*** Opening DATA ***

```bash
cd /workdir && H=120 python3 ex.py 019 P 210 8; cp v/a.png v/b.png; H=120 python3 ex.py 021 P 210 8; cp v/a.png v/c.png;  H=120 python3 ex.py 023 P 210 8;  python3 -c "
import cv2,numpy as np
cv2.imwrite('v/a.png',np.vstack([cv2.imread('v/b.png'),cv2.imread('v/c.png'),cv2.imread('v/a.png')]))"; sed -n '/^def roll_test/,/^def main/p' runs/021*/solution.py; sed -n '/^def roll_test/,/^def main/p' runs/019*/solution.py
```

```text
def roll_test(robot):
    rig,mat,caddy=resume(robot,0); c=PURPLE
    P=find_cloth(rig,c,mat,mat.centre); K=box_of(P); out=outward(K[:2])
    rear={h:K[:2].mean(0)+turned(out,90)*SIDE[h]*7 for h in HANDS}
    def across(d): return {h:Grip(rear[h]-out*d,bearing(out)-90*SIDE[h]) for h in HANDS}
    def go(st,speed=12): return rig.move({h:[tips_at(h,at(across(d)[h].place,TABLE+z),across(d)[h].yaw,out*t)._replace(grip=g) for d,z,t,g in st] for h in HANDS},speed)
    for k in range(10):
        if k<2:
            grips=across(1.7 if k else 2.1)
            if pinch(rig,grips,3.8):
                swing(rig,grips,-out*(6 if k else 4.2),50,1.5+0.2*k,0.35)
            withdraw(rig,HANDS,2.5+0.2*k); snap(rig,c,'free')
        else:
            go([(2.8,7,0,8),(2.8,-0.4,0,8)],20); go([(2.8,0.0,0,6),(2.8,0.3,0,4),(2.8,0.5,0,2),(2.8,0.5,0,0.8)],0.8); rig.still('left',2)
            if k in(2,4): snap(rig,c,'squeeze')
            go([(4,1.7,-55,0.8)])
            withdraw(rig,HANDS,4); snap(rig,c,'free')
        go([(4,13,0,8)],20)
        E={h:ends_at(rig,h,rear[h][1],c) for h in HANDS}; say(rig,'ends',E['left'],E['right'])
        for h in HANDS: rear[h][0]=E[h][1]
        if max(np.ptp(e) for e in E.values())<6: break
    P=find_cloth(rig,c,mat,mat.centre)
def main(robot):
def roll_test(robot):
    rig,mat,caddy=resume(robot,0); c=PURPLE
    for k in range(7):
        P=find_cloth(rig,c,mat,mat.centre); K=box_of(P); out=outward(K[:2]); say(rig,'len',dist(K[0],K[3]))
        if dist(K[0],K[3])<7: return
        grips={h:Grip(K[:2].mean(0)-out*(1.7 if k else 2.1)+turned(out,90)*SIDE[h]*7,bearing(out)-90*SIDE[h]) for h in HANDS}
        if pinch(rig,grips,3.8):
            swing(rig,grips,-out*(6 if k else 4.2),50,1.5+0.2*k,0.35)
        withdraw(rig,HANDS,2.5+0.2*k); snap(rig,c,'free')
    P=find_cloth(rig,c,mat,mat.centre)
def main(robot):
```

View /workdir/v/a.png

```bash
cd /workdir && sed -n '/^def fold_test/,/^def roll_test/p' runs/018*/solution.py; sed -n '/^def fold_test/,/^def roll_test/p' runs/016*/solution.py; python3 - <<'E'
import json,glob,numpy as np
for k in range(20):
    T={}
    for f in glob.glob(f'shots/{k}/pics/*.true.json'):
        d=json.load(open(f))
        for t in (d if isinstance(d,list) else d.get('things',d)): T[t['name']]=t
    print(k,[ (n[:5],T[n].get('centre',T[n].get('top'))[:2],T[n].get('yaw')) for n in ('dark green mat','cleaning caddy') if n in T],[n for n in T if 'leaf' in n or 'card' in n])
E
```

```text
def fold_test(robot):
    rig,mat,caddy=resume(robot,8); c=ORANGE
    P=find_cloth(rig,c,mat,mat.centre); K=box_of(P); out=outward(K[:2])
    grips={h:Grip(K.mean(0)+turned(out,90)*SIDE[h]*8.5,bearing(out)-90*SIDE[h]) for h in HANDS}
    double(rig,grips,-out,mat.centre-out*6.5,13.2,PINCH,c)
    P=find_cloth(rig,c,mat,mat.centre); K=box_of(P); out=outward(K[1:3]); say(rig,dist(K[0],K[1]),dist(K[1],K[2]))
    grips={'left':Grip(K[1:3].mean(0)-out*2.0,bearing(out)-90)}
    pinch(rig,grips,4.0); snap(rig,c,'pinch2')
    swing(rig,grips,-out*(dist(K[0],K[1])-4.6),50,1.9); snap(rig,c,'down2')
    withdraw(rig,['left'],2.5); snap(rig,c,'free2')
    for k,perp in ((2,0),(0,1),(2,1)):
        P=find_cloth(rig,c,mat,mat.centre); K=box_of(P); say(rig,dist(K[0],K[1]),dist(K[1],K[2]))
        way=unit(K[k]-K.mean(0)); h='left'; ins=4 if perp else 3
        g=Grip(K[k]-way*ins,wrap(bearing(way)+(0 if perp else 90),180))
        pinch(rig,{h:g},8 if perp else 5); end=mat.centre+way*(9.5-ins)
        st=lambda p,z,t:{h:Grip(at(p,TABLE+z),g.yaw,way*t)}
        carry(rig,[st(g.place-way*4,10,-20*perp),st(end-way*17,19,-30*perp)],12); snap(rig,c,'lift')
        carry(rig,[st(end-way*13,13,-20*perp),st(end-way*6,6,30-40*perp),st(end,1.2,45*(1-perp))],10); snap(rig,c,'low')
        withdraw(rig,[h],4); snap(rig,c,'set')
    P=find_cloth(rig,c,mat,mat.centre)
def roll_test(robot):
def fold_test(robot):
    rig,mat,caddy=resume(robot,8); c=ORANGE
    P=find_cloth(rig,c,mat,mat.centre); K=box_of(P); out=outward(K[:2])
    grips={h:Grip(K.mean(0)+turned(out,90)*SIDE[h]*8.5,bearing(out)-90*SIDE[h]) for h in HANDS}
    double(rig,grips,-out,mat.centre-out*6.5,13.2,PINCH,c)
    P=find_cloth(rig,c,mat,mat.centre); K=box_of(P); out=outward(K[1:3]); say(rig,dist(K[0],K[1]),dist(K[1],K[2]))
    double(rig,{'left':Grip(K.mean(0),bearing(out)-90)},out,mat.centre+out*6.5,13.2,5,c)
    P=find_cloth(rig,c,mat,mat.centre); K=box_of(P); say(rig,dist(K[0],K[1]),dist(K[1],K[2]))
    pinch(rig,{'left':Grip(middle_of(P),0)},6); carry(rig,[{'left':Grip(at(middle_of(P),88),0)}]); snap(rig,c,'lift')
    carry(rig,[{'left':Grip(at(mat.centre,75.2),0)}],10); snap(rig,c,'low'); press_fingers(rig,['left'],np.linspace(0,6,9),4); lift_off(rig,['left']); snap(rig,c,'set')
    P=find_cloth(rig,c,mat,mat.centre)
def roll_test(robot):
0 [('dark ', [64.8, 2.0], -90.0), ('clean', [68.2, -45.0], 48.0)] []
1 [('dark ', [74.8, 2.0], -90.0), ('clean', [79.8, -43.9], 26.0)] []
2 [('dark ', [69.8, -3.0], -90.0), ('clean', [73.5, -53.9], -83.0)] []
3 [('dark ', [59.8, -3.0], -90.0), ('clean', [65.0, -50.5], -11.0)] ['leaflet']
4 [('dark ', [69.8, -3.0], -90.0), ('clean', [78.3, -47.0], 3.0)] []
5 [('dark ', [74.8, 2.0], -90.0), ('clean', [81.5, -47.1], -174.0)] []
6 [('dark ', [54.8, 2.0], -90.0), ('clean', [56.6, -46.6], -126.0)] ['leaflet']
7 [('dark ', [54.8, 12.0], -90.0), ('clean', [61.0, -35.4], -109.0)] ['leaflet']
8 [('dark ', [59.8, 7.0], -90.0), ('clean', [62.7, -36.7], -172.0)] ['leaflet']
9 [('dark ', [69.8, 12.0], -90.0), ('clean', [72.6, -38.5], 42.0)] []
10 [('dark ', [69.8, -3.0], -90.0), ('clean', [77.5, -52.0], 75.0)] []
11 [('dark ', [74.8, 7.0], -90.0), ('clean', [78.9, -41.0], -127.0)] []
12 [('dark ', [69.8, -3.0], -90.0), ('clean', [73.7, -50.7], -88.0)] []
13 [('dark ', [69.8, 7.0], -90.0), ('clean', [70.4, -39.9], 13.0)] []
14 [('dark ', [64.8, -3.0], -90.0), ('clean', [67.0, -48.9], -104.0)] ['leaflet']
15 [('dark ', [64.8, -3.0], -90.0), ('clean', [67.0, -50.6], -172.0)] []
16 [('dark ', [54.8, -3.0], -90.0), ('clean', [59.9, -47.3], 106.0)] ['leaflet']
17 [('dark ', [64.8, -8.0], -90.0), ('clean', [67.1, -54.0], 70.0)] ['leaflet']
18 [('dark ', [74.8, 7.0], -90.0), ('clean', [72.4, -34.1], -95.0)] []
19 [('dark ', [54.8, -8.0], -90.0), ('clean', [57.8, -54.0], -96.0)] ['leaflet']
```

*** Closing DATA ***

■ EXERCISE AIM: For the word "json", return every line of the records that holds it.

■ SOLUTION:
import json,glob,numpy as np
    for f in glob.glob(f'shots/{k}/pics/*.true.json'):
        d=json.load(open(f))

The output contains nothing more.